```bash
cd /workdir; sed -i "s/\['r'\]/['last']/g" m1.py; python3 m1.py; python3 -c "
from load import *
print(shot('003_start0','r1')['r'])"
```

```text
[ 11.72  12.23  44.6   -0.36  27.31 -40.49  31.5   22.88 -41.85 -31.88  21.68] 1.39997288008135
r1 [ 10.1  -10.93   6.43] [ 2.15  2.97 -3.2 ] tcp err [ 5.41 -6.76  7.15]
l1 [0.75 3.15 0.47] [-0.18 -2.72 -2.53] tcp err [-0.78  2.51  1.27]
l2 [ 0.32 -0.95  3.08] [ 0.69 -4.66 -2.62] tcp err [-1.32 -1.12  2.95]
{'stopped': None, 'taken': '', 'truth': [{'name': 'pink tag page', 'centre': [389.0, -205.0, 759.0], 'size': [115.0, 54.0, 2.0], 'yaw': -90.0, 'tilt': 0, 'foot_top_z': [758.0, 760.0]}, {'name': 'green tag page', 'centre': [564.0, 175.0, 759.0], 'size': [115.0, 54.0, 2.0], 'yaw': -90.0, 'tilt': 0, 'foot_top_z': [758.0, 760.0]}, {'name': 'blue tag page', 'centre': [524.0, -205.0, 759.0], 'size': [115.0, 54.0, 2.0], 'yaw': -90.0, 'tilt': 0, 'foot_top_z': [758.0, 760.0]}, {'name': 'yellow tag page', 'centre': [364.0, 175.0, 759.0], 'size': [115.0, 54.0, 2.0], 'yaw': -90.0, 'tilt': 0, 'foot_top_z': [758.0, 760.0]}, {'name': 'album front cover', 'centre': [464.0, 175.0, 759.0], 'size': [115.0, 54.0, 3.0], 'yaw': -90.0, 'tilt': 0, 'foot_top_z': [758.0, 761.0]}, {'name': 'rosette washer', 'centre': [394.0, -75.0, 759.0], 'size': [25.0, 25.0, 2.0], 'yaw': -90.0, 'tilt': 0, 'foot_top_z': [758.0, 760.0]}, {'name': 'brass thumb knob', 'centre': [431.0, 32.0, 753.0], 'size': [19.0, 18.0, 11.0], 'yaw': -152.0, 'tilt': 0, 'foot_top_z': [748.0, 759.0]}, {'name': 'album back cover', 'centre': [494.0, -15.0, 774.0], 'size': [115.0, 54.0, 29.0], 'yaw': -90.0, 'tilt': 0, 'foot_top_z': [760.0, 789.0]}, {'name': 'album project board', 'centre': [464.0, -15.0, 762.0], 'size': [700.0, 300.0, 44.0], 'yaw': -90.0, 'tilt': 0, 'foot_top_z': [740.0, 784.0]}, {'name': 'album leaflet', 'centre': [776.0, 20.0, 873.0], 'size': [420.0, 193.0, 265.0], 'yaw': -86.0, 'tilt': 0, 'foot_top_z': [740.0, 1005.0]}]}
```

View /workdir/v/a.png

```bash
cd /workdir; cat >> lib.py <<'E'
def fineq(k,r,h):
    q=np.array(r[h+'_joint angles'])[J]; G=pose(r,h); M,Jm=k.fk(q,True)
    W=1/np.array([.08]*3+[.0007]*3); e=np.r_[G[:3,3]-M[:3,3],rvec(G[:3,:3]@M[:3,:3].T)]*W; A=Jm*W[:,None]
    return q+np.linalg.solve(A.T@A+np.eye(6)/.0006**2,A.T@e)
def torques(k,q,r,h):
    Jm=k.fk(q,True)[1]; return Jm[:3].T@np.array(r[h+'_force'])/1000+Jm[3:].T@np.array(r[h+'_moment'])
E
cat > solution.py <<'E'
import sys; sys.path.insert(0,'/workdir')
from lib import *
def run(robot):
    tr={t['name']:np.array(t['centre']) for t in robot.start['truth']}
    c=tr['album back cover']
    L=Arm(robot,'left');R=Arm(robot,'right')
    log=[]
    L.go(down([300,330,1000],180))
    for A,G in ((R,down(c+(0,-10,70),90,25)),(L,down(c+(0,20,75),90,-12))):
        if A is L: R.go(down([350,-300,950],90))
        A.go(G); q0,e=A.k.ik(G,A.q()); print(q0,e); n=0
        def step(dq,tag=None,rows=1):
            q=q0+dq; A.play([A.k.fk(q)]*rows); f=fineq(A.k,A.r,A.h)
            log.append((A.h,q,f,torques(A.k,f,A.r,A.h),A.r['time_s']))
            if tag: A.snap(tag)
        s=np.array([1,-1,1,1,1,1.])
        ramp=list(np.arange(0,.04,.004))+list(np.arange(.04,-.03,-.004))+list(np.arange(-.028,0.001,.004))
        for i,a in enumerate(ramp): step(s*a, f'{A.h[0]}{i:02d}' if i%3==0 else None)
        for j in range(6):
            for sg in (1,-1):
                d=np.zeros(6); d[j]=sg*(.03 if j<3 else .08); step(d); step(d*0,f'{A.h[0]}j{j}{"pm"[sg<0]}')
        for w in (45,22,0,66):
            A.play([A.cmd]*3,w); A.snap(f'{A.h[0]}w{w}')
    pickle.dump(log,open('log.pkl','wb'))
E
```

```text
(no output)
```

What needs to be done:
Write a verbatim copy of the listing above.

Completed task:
```bash
cd /workdir; sed -i "s/\['r'\]/['last']/g" m1.py; python3 m1.py; python3 -c "
from load import *
print(shot('003_start0','r1')['r'])"
```

```text
[ 11.72  12.23  44.6   -0.36  27.31 -40.49  31.5   22.88 -41.85 -31.88  21.68] 1.39997288008135
r1 [ 10.1  -10.93   6.43] [ 2.15  2.97 -3.2 ] tcp err [ 5.41 -6.76  7.15]
l1 [0.75 3.15 0.47] [-0.18 -2.72 -2.53] tcp err [-0.78  2.51  1.27]
l2 [ 0.32 -0.95  3.08] [ 0.69 -4.66 -2.62] tcp err [-1.32 -1.12  2.95]
{'stopped': None, 'taken': '', 'truth': [{'name': 'pink tag page', 'centre': [389.0, -205.0, 759.0], 'size': [115.0, 54.0, 2.0], 'yaw': -90.0, 'tilt': 0, 'foot_top_z': [758.0, 760.0]}, {'name': 'green tag page', 'centre': [564.0, 175.0, 759.0], 'size': [115.0, 54.0, 2.0], 'yaw': -90.0, 'tilt': 0, 'foot_top_z': [758.0, 760.0]}, {'name': 'blue tag page', 'centre': [524.0, -205.0, 759.0], 'size': [115.0, 54.0, 2.0], 'yaw': -90.0, 'tilt': 0, 'foot_top_z': [758.0, 760.0]}, {'name': 'yellow tag page', 'centre': [364.0, 175.0, 759.0], 'size': [115.0, 54.0, 2.0], 'yaw': -90.0, 'tilt': 0, 'foot_top_z': [758.0, 760.0]}, {'name': 'album front cover', 'centre': [464.0, 175.0, 759.0], 'size': [115.0, 54.0, 3.0], 'yaw': -90.0, 'tilt': 0, 'foot_top_z': [758.0, 761.0]}, {'name': 'rosette washer', 'centre': [394.0, -75.0, 759.0], 'size': [25.0, 25.0, 2.0], 'yaw': -90.0, 'tilt': 0, 'foot_top_z': [758.0, 760.0]}, {'name': 'brass thumb knob', 'centre': [431.0, 32.0, 753.0], 'size': [19.0, 18.0, 11.0], 'yaw': -152.0, 'tilt': 0, 'foot_top_z': [748.0, 759.0]}, {'name': 'album back cover', 'centre': [494.0, -15.0, 774.0], 'size': [115.0, 54.0, 29.0], 'yaw': -90.0, 'tilt': 0, 'foot_top_z': [760.0, 789.0]}, {'name': 'album project board', 'centre': [464.0, -15.0, 762.0], 'size': [700.0, 300.0, 44.0], 'yaw': -90.0, 'tilt': 0, 'foot_top_z': [740.0, 784.0]}, {'name': 'album leaflet', 'centre': [776.0, 20.0, 873.0], 'size': [420.0, 193.0, 265.0], 'yaw': -86.0, 'tilt': 0, 'foot_top_z': [740.0, 1005.0]}]}
```

View /workdir/v/a.png

```bash
cd /workdir; cat >> lib.py <<'E'
def fineq(k,r,h):
    q=np.array(r[h+'_joint angles'])[J]; G=pose(r,h); M,Jm=k.fk(q,True)
    W=1/np.array([.08]*3+[.0007]*3); e=np.r_[G[:3,3]-M[:3,3],rvec(G[:3,:3]@M[:3,:3].T)]*W; A=Jm*W[:,None]
    return q+np.linalg.solve(A.T@A+np.eye(6)/.0006**2,A.T@e)
def torques(k,q,r,h):
    Jm=k.fk(q,True)[1]; return Jm[:3].T@np.array(r[h+'_force'])/1000+Jm[3:].T@np.array(r[h+'_moment'])
E
cat > solution.py <<'E'
import sys; sys.path.insert(0,'/workdir')
from lib import *
def run(robot):
    tr={t['name']:np.array(t['centre']) for t in robot.start['truth']}
    c=tr['album back cover']
    L=Arm(robot,'left');R=Arm(robot,'right')
    log=[]
    L.go(down([300,330,1000],180))
    for A,G in ((R,down(c+(0,-10,70),90,25)),(L,down(c+(0,20,75),90,-12))):
        if A is L: R.go(down([350,-300,950],90))
        A.go(G); q0,e=A.k.ik(G,A.q()); print(q0,e); n=0
        def step(dq,tag=None,rows=1):
            q=q0+dq; A.play([A.k.fk(q)]*rows); f=fineq(A.k,A.r,A.h)
            log.append((A.h,q,f,torques(A.k,f,A.r,A.h),A.r['time_s']))
            if tag: A.snap(tag)
        s=np.array([1,-1,1,1,1,1.])
        ramp=list(np.arange(0,.04,.004))+list(np.arange(.04,-.03,-.004))+list(np.arange(-.028,0.001,.004))
        for i,a in enumerate(ramp): step(s*a, f'{A.h[0]}{i:02d}' if i%3==0 else None)
        for j in range(6):
            for sg in (1,-1):
                d=np.zeros(6); d[j]=sg*(.03 if j<3 else .08); step(d); step(d*0,f'{A.h[0]}j{j}{"pm"[sg<0]}')
        for w in (45,22,0,66):
            A.play([A.cmd]*3,w); A.snap(f'{A.h[0]}w{w}')
    pickle.dump(log,open('log.pkl','wb'))
E
```

```text
(no output)
```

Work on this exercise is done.